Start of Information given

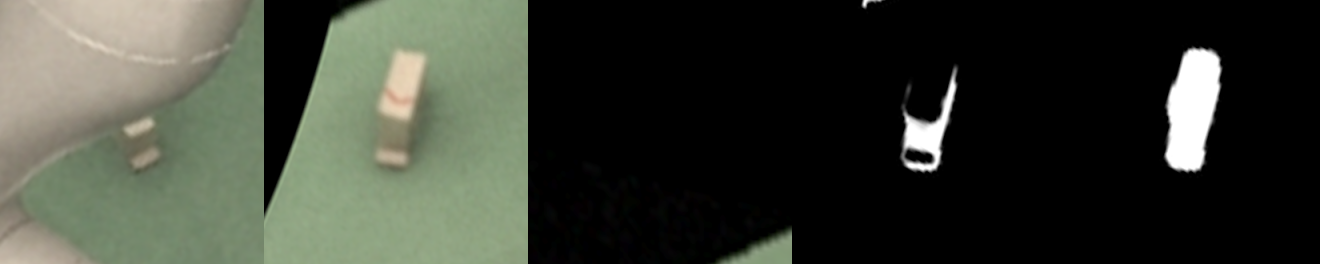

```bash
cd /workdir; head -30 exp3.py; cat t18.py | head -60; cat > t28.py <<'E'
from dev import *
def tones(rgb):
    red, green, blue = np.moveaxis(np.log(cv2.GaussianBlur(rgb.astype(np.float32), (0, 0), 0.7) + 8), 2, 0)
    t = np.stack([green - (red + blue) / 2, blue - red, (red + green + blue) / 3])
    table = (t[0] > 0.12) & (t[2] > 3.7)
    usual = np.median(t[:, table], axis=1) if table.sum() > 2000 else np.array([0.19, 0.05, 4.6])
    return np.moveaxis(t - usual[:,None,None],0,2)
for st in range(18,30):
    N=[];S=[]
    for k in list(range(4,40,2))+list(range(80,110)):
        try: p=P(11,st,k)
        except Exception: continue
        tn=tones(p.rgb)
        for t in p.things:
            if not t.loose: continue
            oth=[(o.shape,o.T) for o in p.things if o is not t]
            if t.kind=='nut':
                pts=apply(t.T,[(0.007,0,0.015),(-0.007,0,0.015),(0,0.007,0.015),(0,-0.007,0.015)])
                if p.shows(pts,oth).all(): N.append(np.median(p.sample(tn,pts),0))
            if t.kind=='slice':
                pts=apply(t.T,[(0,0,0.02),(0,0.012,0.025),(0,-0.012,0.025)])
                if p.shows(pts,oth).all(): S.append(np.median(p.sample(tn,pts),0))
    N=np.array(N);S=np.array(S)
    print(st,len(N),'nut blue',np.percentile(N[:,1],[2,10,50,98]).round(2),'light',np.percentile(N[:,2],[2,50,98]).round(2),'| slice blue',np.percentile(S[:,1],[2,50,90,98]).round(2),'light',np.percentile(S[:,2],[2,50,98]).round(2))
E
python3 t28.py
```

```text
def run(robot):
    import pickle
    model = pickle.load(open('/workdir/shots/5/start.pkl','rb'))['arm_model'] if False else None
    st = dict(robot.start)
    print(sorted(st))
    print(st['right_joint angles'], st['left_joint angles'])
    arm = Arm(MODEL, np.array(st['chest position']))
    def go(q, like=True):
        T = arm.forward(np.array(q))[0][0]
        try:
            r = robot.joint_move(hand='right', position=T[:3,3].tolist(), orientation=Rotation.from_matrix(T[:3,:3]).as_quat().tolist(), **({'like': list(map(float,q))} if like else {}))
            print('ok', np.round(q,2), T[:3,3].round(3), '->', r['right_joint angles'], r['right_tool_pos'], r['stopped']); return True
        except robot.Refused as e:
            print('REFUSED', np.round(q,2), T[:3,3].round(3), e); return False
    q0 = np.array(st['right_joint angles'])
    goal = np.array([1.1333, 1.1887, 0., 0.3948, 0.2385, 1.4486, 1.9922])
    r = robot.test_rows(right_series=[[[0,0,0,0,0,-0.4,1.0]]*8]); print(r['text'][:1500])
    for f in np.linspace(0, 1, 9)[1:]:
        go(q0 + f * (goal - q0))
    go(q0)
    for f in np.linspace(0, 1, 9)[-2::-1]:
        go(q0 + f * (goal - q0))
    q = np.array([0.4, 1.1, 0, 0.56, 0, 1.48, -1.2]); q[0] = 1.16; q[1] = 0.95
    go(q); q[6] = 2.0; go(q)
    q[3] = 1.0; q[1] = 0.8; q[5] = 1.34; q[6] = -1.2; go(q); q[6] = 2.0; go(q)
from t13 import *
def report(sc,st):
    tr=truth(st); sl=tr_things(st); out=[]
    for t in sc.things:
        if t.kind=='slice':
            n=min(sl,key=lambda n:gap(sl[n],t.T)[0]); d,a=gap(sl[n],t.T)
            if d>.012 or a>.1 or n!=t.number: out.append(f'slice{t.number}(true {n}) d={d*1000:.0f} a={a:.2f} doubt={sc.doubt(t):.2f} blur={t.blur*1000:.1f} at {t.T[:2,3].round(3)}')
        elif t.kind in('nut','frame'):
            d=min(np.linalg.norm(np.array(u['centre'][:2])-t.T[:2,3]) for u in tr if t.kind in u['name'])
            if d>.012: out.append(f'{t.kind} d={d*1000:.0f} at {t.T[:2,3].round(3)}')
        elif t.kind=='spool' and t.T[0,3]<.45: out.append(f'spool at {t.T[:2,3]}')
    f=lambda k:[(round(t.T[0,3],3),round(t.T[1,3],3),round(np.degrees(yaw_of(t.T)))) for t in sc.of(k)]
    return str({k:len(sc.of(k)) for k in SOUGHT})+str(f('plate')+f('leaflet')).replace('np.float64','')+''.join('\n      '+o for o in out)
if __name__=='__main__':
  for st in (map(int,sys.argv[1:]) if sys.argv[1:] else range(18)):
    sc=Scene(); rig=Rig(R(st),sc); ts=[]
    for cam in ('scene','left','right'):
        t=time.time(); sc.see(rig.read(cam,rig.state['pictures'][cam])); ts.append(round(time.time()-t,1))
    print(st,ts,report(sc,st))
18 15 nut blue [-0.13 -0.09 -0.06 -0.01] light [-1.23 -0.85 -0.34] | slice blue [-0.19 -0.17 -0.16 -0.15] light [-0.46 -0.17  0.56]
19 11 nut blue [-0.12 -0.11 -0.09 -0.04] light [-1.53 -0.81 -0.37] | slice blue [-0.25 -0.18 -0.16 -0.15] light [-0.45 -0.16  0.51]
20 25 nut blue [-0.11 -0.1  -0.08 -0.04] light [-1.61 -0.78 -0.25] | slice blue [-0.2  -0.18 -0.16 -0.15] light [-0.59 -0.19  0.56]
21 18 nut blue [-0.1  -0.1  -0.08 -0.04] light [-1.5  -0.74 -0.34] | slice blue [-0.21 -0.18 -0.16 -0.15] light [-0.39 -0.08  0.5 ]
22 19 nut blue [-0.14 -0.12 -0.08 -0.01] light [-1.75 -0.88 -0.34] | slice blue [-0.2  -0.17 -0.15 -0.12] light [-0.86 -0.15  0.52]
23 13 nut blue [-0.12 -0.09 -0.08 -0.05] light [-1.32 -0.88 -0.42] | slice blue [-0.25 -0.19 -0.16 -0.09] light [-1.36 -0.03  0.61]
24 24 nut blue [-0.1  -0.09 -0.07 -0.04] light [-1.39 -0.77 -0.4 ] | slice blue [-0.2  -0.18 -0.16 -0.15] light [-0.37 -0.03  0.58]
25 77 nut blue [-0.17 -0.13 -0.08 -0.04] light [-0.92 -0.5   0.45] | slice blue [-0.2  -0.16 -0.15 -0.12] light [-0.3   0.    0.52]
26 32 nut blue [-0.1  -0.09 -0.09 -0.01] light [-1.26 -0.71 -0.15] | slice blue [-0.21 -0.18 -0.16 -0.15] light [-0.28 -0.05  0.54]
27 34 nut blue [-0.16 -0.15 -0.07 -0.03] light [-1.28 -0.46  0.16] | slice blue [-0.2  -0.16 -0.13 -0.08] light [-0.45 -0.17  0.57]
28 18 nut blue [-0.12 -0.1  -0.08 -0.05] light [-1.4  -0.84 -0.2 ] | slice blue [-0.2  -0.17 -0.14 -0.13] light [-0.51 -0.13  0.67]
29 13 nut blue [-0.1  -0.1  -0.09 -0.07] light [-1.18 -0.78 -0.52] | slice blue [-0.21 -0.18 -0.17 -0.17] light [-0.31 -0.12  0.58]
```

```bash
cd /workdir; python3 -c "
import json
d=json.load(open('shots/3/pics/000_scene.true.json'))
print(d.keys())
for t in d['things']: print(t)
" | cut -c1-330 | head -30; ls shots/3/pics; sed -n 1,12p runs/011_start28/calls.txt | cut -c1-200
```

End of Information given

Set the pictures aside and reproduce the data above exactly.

```bash
cd /workdir; head -30 exp3.py; cat t18.py | head -60; cat > t28.py <<'E'
from dev import *
def tones(rgb):
    red, green, blue = np.moveaxis(np.log(cv2.GaussianBlur(rgb.astype(np.float32), (0, 0), 0.7) + 8), 2, 0)
    t = np.stack([green - (red + blue) / 2, blue - red, (red + green + blue) / 3])
    table = (t[0] > 0.12) & (t[2] > 3.7)
    usual = np.median(t[:, table], axis=1) if table.sum() > 2000 else np.array([0.19, 0.05, 4.6])
    return np.moveaxis(t - usual[:,None,None],0,2)
for st in range(18,30):
    N=[];S=[]
    for k in list(range(4,40,2))+list(range(80,110)):
        try: p=P(11,st,k)
        except Exception: continue
        tn=tones(p.rgb)
        for t in p.things:
            if not t.loose: continue
            oth=[(o.shape,o.T) for o in p.things if o is not t]
            if t.kind=='nut':
                pts=apply(t.T,[(0.007,0,0.015),(-0.007,0,0.015),(0,0.007,0.015),(0,-0.007,0.015)])
                if p.shows(pts,oth).all(): N.append(np.median(p.sample(tn,pts),0))
            if t.kind=='slice':
                pts=apply(t.T,[(0,0,0.02),(0,0.012,0.025),(0,-0.012,0.025)])
                if p.shows(pts,oth).all(): S.append(np.median(p.sample(tn,pts),0))
    N=np.array(N);S=np.array(S)
    print(st,len(N),'nut blue',np.percentile(N[:,1],[2,10,50,98]).round(2),'light',np.percentile(N[:,2],[2,50,98]).round(2),'| slice blue',np.percentile(S[:,1],[2,50,90,98]).round(2),'light',np.percentile(S[:,2],[2,50,98]).round(2))
E
python3 t28.py
```

```text
def run(robot):
    import pickle
    model = pickle.load(open('/workdir/shots/5/start.pkl','rb'))['arm_model'] if False else None
    st = dict(robot.start)
    print(sorted(st))
    print(st['right_joint angles'], st['left_joint angles'])
    arm = Arm(MODEL, np.array(st['chest position']))
    def go(q, like=True):
        T = arm.forward(np.array(q))[0][0]
        try:
            r = robot.joint_move(hand='right', position=T[:3,3].tolist(), orientation=Rotation.from_matrix(T[:3,:3]).as_quat().tolist(), **({'like': list(map(float,q))} if like else {}))
            print('ok', np.round(q,2), T[:3,3].round(3), '->', r['right_joint angles'], r['right_tool_pos'], r['stopped']); return True
        except robot.Refused as e:
            print('REFUSED', np.round(q,2), T[:3,3].round(3), e); return False
    q0 = np.array(st['right_joint angles'])
    goal = np.array([1.1333, 1.1887, 0., 0.3948, 0.2385, 1.4486, 1.9922])
    r = robot.test_rows(right_series=[[[0,0,0,0,0,-0.4,1.0]]*8]); print(r['text'][:1500])
    for f in np.linspace(0, 1, 9)[1:]:
        go(q0 + f * (goal - q0))
    go(q0)
    for f in np.linspace(0, 1, 9)[-2::-1]:
        go(q0 + f * (goal - q0))
    q = np.array([0.4, 1.1, 0, 0.56, 0, 1.48, -1.2]); q[0] = 1.16; q[1] = 0.95
    go(q); q[6] = 2.0; go(q)
    q[3] = 1.0; q[1] = 0.8; q[5] = 1.34; q[6] = -1.2; go(q); q[6] = 2.0; go(q)
from t13 import *
def report(sc,st):
    tr=truth(st); sl=tr_things(st); out=[]
    for t in sc.things:
        if t.kind=='slice':
            n=min(sl,key=lambda n:gap(sl[n],t.T)[0]); d,a=gap(sl[n],t.T)
            if d>.012 or a>.1 or n!=t.number: out.append(f'slice{t.number}(true {n}) d={d*1000:.0f} a={a:.2f} doubt={sc.doubt(t):.2f} blur={t.blur*1000:.1f} at {t.T[:2,3].round(3)}')
        elif t.kind in('nut','frame'):
            d=min(np.linalg.norm(np.array(u['centre'][:2])-t.T[:2,3]) for u in tr if t.kind in u['name'])
            if d>.012: out.append(f'{t.kind} d={d*1000:.0f} at {t.T[:2,3].round(3)}')
        elif t.kind=='spool' and t.T[0,3]<.45: out.append(f'spool at {t.T[:2,3]}')
    f=lambda k:[(round(t.T[0,3],3),round(t.T[1,3],3),round(np.degrees(yaw_of(t.T)))) for t in sc.of(k)]
    return str({k:len(sc.of(k)) for k in SOUGHT})+str(f('plate')+f('leaflet')).replace('np.float64','')+''.join('\n      '+o for o in out)
if __name__=='__main__':
  for st in (map(int,sys.argv[1:]) if sys.argv[1:] else range(18)):
    sc=Scene(); rig=Rig(R(st),sc); ts=[]
    for cam in ('scene','left','right'):
        t=time.time(); sc.see(rig.read(cam,rig.state['pictures'][cam])); ts.append(round(time.time()-t,1))
    print(st,ts,report(sc,st))
18 15 nut blue [-0.13 -0.09 -0.06 -0.01] light [-1.23 -0.85 -0.34] | slice blue [-0.19 -0.17 -0.16 -0.15] light [-0.46 -0.17  0.56]
19 11 nut blue [-0.12 -0.11 -0.09 -0.04] light [-1.53 -0.81 -0.37] | slice blue [-0.25 -0.18 -0.16 -0.15] light [-0.45 -0.16  0.51]
20 25 nut blue [-0.11 -0.1  -0.08 -0.04] light [-1.61 -0.78 -0.25] | slice blue [-0.2  -0.18 -0.16 -0.15] light [-0.59 -0.19  0.56]
21 18 nut blue [-0.1  -0.1  -0.08 -0.04] light [-1.5  -0.74 -0.34] | slice blue [-0.21 -0.18 -0.16 -0.15] light [-0.39 -0.08  0.5 ]
22 19 nut blue [-0.14 -0.12 -0.08 -0.01] light [-1.75 -0.88 -0.34] | slice blue [-0.2  -0.17 -0.15 -0.12] light [-0.86 -0.15  0.52]
23 13 nut blue [-0.12 -0.09 -0.08 -0.05] light [-1.32 -0.88 -0.42] | slice blue [-0.25 -0.19 -0.16 -0.09] light [-1.36 -0.03  0.61]
24 24 nut blue [-0.1  -0.09 -0.07 -0.04] light [-1.39 -0.77 -0.4 ] | slice blue [-0.2  -0.18 -0.16 -0.15] light [-0.37 -0.03  0.58]
25 77 nut blue [-0.17 -0.13 -0.08 -0.04] light [-0.92 -0.5   0.45] | slice blue [-0.2  -0.16 -0.15 -0.12] light [-0.3   0.    0.52]
26 32 nut blue [-0.1  -0.09 -0.09 -0.01] light [-1.26 -0.71 -0.15] | slice blue [-0.21 -0.18 -0.16 -0.15] light [-0.28 -0.05  0.54]
27 34 nut blue [-0.16 -0.15 -0.07 -0.03] light [-1.28 -0.46  0.16] | slice blue [-0.2  -0.16 -0.13 -0.08] light [-0.45 -0.17  0.57]
28 18 nut blue [-0.12 -0.1  -0.08 -0.05] light [-1.4  -0.84 -0.2 ] | slice blue [-0.2  -0.17 -0.14 -0.13] light [-0.51 -0.13  0.67]
29 13 nut blue [-0.1  -0.1  -0.09 -0.07] light [-1.18 -0.78 -0.52] | slice blue [-0.21 -0.18 -0.17 -0.17] light [-0.31 -0.12  0.58]
```

```bash
cd /workdir; python3 -c "
import json
d=json.load(open('shots/3/pics/000_scene.true.json'))
print(d.keys())
for t in d['things']: print(t)
" | cut -c1-330 | head -30; ls shots/3/pics; sed -n 1,12p runs/011_start28/calls.txt | cut -c1-200
```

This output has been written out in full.